Jangan sekali kali kita menoleh mata bathin kita itu kearah lain. sebaliknya kita haruslah melatih diri ini sehingga berhasil mencapai makam dan martabatnya.

Tawadu’ adalah mematikan penglihatan mata hati dari melihat  dan menilik hal-hal lain kecuali ditumpuhkan sepenuhnya kepada menilik diri bathin semata-mata. Dengan ini alasan pikiran untuk membayangkan sesuatu yang lain akan gugur dan tidak timbul lagi serta lenyap langsung. Untuk mengetahui secara lebih jelas silahkan  bertanya kepada mereka yang hakiki dan makrifat lagi mursyid serta sampai pada martabat ini.

 

  1. 4.     Mendengar Bacaan Oleh Setiap Anggota

 

Serentak dengan lidah dalam sholat berawal dengan menghilangkan diri mulai takbir al-ihram sampai ke salam hendaklah dibaca didalam dada yaitu kita dapat merasakan keadaan diri kita itu dilambung kiri kita.

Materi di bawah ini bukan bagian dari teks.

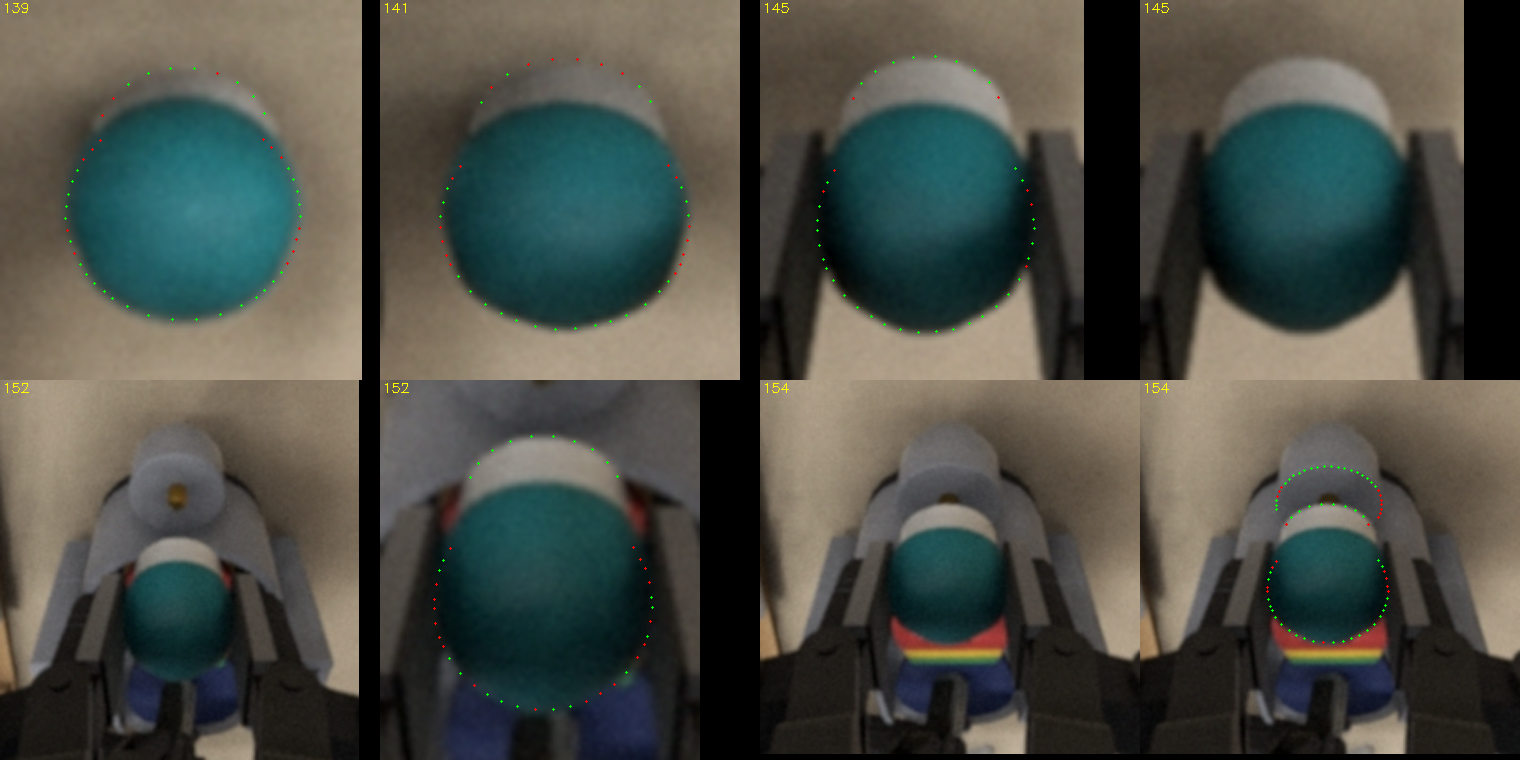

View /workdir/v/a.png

Serentak dengan lidah menyebut satu-satu kalimah bacaan selama menunaikan sholat maka hendaklah dituruti sama oleh setiap anggota tujuh lapis jasad kita dan diri bathin kita, dan dengan itu juga maka wajiblah didengar oleh telinga bathin kita. Jangan sekali-kali menolehkan pendengaran telinga batin kita kepada setiap patah bacaan didalam sembahyang tersebut kearah yang lain.

 

  1. 5.     Merasai Nikmat Sembahyang

 

Jika kita mengamalkan petuah-petuah sholat dari para aulia ini, sebagaimana yang dijelaskan disini, maka kita akan menikmati kelezatan yang amat sangat, kalau bisa dikatakan di dunia ini selain daripada kenikmatan persetubuhan tiada lagi suatu nikmat yang lebih nikmat yang dirasakan oleh umat manusia, tetapi jika aku bandingkan dengan nikmat persetubuhan maka nikmat sholat ini adalah 100 kali lebih nikmat dari persetubuhan.

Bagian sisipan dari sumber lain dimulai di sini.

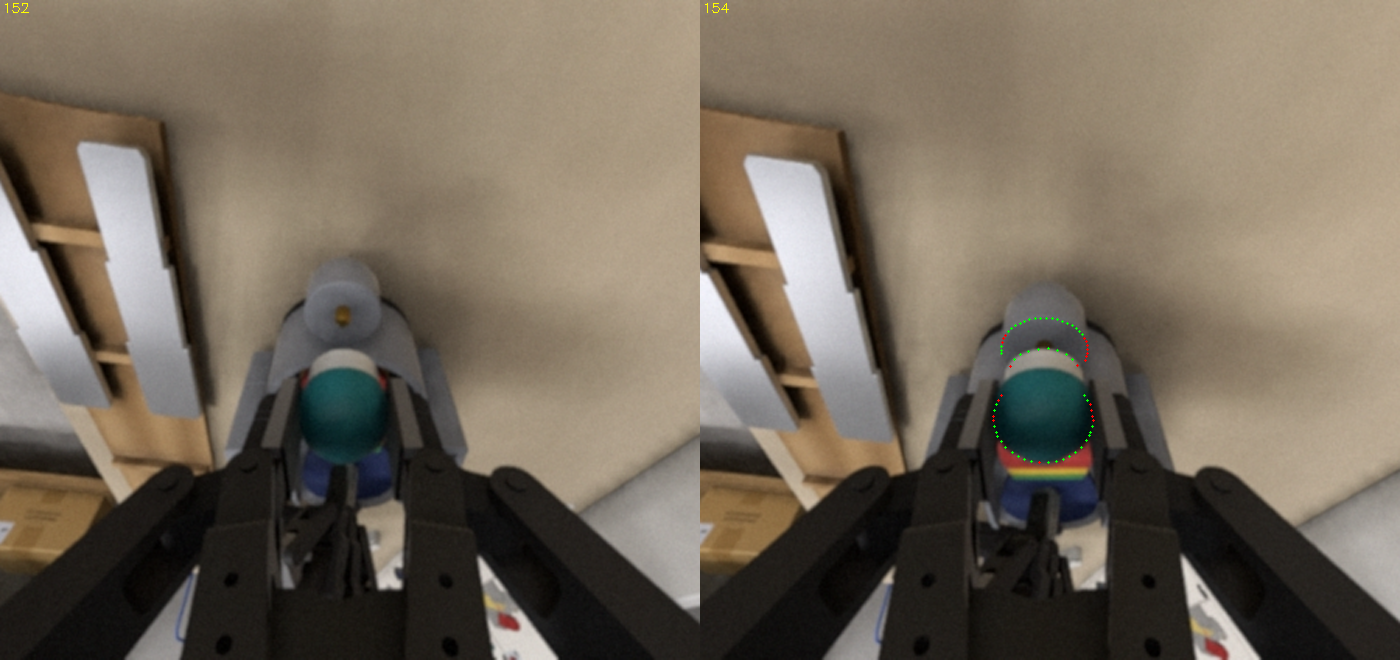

Bisa dibayangkan …..  Enaaak ….!! ….Enak ..!! Sebenarnya kelezatan ini tidak dapat dijelaskan dengan kata-kata. Tetapi hanya dapat dirasakan sendiri oleh mereka yang sampai kepada martabatnya.

Inilah suatu kelezatan yang pernah dialami oleh Wali-wali Allah, para Ariffinbillah dan makrifat lagi mursyid. Dari kebanyakan  mereka yang sampai ke makam martabat sholat ini secara sebenar-benarnya maka orang yang bersangkutan bila saja dia akan menunaikan sholat maka belum habis  lagi di dalam takbiratullihram, tubuh jasadnya itu telah gaib dan tidak dapat di lihat lagi oleh mata zahir manusia dan tidak dapat di rasai bila di sentuh oleh anggota zahir orang lain. Dengan lain perkataan orang yang sampai ke martabat ini bila saja takbir di dalam sholat, tentu gaib, dan akan kembali lagi setelah dia selesai salam dalam sholatnya.

Alangkah berbahagiannya jika kita dapat merasai sendiri kelezatan tersebut. Maka di sinilah timbulnya khusyuk dan Tawwadu’.

Dengan demikian tunaikanlah sholat yang benar sehingga kita mengalami sendiri nikmatnya.